The implementation of fast Gaussian blur requires not only the optimization of the algorithm, but also the optimization of each step in the process of writing the code. For example, when accessing an array, the array is accessed in memory to improve the first-level cache hit rate, multiply-combine the two multiplication and one-time addition into one addition and one multiplication, calculate if the N-squared multiplication of 2, as far as possible to replace the displacement calculation, as far as possible to avoid floating-point operations, Turn repetitive operations into tables and so on. In short, you need to think more to write faster code.

Reference

Http://blog.ivank.net/fastest-gaussian-blur.html

https://fgiesen.wordpress.com/2012/07/30/fast-blurs-1/

https://fgiesen.wordpress.com/2012/08/01/fast-blurs-2/

Fast Gaussian Blur

Contact Us

The content source of this page is from Internet, which doesn't represent Alibaba Cloud's opinion; products and services mentioned on that page don't have any relationship with Alibaba Cloud. If the content of the page makes you feel confusing, please write us an email, we will handle the problem within 5 days after receiving your email.
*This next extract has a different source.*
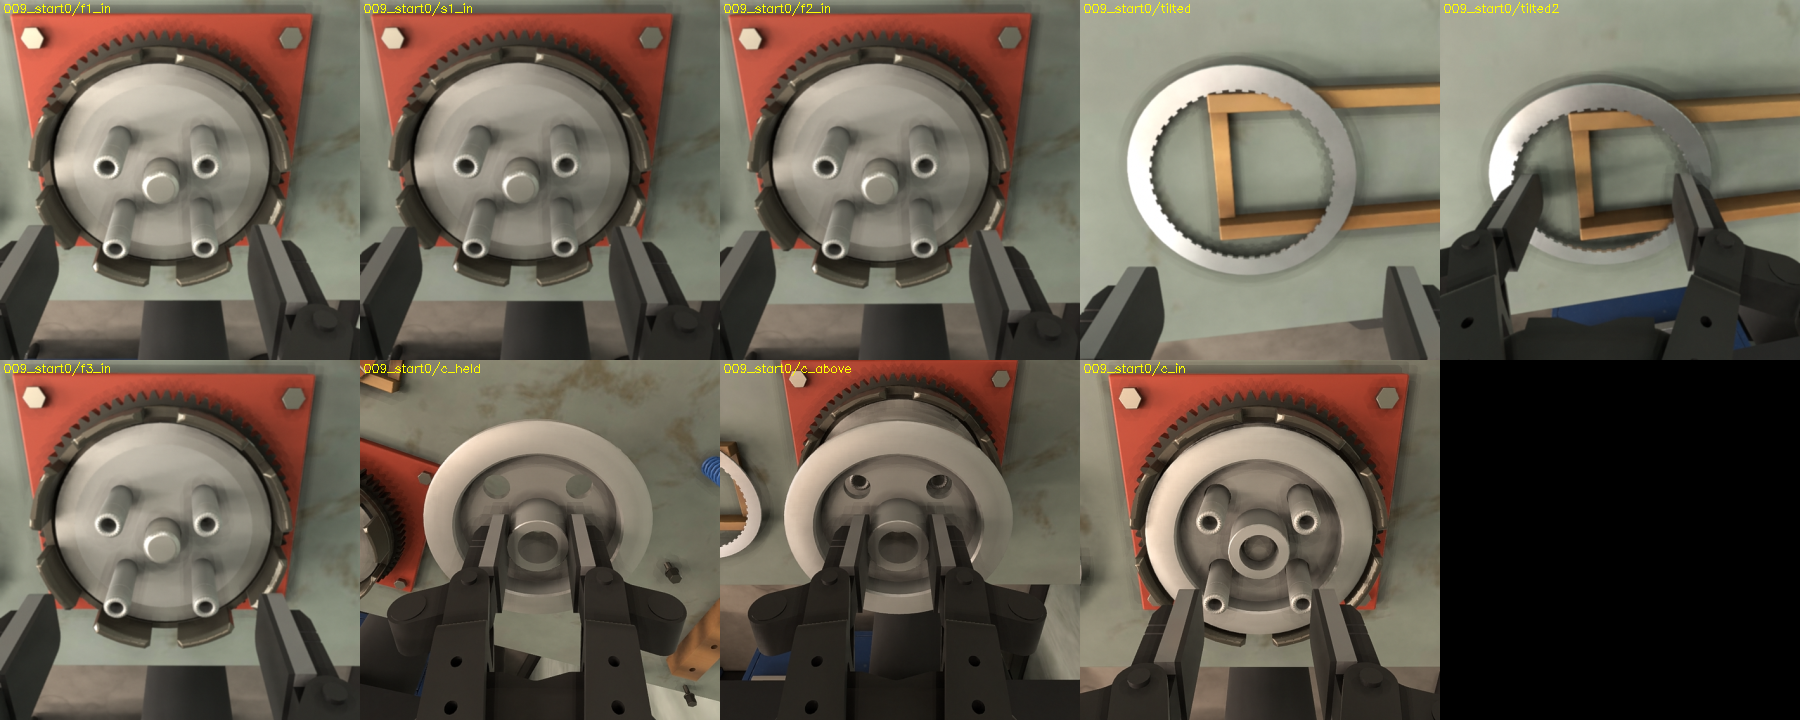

If you find any instances of plagiarism from the community, please send an email to: info-contact@alibabacloud.com and provide relevant evidence. A staff member will contact you within 5 working days.

A Free Trial That Lets You Build Big!

Start building with 50+ products and up to 12 months usage for Elastic Compute Service

  • Sales Support

    1 on 1 presale consultation

  • After-Sales Support

    24/7 Technical Support 6 Free Tickets per Quarter Faster Response

  • Alibaba Cloud offers highly flexible support services tailored to meet your exact needs.